Safe as houses. Why property is the best place to invest

Deciding to invest (and having the funds to do so) is a big financial milestone. However, to maximise the outcome of this decision, you need to figure out the right place to put your money.

Property has long been known as one of the best ways to grow wealth in Australia. It brings a double meaning to the term ‘safe as houses’.

Take a look at why investing in property is a safe bet, based on figures and forecasts.

Investing in property by the numbers

Over the past 25 years, the national median house value has risen by approximately 400%. So if you purchased a home in 1995 for $250k, it is worth well over $1 million today.

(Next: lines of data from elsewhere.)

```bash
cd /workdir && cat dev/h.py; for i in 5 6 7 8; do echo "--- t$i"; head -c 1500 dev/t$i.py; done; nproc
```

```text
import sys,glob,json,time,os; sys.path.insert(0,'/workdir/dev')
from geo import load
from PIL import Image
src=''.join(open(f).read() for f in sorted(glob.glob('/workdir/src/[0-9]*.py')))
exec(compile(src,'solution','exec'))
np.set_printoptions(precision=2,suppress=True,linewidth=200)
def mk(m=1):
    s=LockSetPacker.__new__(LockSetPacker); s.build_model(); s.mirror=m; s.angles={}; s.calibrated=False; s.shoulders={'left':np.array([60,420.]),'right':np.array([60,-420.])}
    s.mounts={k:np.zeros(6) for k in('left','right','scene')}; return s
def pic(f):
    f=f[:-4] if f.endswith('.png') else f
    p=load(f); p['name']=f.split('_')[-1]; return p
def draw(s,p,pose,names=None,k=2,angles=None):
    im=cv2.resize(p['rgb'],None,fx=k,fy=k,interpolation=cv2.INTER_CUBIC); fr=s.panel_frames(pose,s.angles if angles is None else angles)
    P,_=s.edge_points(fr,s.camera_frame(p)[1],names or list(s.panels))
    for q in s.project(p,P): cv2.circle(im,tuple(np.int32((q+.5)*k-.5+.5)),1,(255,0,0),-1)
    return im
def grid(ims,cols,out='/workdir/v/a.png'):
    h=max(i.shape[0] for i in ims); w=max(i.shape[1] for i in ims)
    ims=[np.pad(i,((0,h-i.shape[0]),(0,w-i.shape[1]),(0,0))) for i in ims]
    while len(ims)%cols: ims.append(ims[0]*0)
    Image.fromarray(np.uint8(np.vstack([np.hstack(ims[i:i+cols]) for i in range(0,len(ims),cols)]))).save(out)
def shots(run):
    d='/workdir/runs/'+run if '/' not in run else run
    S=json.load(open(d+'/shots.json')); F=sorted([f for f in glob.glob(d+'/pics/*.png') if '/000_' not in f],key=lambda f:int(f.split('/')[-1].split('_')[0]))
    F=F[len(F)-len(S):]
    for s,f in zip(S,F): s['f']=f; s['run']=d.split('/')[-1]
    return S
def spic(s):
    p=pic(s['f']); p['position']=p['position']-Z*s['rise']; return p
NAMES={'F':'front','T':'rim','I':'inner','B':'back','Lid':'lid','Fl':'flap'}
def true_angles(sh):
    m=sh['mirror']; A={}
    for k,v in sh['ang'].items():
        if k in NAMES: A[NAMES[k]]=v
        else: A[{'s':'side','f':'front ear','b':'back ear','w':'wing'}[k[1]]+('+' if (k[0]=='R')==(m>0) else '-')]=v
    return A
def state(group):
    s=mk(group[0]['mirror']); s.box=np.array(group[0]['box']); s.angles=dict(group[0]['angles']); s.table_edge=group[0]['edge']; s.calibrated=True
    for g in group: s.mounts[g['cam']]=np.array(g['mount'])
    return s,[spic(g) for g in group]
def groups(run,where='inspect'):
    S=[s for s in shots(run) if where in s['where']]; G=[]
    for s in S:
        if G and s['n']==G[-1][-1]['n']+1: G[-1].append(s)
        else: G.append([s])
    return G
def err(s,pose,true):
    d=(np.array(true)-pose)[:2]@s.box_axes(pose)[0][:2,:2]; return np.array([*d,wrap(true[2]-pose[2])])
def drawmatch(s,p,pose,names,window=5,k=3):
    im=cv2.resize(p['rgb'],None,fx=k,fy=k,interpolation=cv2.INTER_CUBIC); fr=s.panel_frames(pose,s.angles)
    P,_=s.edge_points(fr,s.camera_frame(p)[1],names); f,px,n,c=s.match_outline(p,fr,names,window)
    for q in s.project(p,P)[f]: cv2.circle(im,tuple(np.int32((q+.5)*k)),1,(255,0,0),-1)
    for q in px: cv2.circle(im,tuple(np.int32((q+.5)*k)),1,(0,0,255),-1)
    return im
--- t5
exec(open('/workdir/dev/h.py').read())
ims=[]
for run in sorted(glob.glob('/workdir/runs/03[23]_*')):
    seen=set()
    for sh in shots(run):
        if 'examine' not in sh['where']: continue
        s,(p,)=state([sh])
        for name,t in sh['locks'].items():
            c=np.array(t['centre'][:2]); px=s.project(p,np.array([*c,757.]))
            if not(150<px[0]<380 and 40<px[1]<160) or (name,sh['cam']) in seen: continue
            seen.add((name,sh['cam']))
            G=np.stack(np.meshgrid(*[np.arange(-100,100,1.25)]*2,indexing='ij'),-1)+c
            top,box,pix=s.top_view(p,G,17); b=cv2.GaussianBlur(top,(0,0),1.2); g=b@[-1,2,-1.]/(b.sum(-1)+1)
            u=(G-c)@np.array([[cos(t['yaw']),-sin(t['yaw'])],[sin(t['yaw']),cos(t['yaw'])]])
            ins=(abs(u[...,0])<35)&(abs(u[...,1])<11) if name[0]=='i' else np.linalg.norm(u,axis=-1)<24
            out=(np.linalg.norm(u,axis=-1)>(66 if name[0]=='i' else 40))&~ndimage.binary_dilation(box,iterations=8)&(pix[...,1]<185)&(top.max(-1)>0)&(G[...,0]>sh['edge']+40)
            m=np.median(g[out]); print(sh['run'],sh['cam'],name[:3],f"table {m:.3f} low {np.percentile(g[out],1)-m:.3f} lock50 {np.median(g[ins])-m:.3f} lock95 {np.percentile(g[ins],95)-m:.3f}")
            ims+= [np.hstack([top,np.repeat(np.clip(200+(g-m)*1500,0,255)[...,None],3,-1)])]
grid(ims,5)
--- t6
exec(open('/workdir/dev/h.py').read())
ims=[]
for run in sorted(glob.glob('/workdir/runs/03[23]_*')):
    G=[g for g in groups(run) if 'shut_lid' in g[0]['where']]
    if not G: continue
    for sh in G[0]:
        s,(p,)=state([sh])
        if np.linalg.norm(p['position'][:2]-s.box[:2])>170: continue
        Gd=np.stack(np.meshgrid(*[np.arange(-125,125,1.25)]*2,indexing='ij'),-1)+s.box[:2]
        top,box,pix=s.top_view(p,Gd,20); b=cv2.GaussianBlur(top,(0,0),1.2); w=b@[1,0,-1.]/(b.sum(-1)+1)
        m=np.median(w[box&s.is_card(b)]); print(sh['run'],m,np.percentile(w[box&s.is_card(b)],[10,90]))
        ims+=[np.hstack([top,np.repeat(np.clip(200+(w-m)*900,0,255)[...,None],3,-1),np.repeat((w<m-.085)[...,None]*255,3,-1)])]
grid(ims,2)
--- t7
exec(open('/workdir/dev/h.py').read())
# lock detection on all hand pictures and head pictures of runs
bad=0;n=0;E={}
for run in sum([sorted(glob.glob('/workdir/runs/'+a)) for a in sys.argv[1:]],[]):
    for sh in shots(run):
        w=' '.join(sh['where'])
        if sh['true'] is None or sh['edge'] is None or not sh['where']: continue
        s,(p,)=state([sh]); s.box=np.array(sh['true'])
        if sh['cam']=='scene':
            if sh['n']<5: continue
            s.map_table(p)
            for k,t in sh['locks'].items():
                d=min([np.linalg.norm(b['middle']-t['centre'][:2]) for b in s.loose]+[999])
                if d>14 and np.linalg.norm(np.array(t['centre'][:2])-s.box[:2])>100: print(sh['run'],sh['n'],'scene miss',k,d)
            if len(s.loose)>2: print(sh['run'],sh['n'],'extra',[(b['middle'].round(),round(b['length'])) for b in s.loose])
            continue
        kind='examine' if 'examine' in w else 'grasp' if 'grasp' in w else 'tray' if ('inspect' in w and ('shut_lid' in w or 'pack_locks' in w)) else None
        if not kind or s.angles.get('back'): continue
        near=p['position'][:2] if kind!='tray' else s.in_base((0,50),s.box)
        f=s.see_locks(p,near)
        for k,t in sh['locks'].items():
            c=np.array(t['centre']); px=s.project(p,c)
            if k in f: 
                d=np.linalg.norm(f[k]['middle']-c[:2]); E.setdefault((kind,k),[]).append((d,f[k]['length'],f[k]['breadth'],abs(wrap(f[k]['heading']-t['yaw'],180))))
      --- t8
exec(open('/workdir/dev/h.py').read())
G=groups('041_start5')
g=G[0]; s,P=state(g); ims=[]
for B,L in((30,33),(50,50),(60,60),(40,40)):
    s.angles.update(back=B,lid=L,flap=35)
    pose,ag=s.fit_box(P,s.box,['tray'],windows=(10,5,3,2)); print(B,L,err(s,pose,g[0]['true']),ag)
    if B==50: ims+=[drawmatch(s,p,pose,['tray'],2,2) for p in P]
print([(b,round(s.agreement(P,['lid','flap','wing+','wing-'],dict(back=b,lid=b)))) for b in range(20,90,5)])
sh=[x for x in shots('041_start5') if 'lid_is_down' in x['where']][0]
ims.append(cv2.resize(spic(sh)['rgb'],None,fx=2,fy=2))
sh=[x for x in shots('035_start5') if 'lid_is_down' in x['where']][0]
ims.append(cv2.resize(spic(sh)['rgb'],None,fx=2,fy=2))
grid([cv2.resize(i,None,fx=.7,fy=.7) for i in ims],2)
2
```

For many properties around the country, this figure is substantially higher.

The graph below makes it very clear why property makes sense as an investment:

property-investment-graph-1.png

You can see the market dipped in 2008 and flatlined briefly in around 2012-2013 but overall the upwards trend for both houses and units is impossible to miss.

Why invest in property?

When you invest money in shares, you can usually only invest the amount you have. For example, let’s say you invest $100k in a savings account. At current interest rates of around 2 per cent, even with compound growth, after 25 years you would end up with around $160,000

With property, you can borrow up to 90 per cent of the value of the property. This means you can leverage $100k to invest in a $1 million asset. If you choose the right property you can expect not only a steady return on your investment (often well above the 2% paid by a savings account) but also rental income and considerable tax benefits.

Current predictions forecast that in 25 years, a $1 million property could be worth around $4,400,000 (based on an average growth rate of 6 per cent). You don’t need to be a mathematician to see why property makes more sense than a savings account.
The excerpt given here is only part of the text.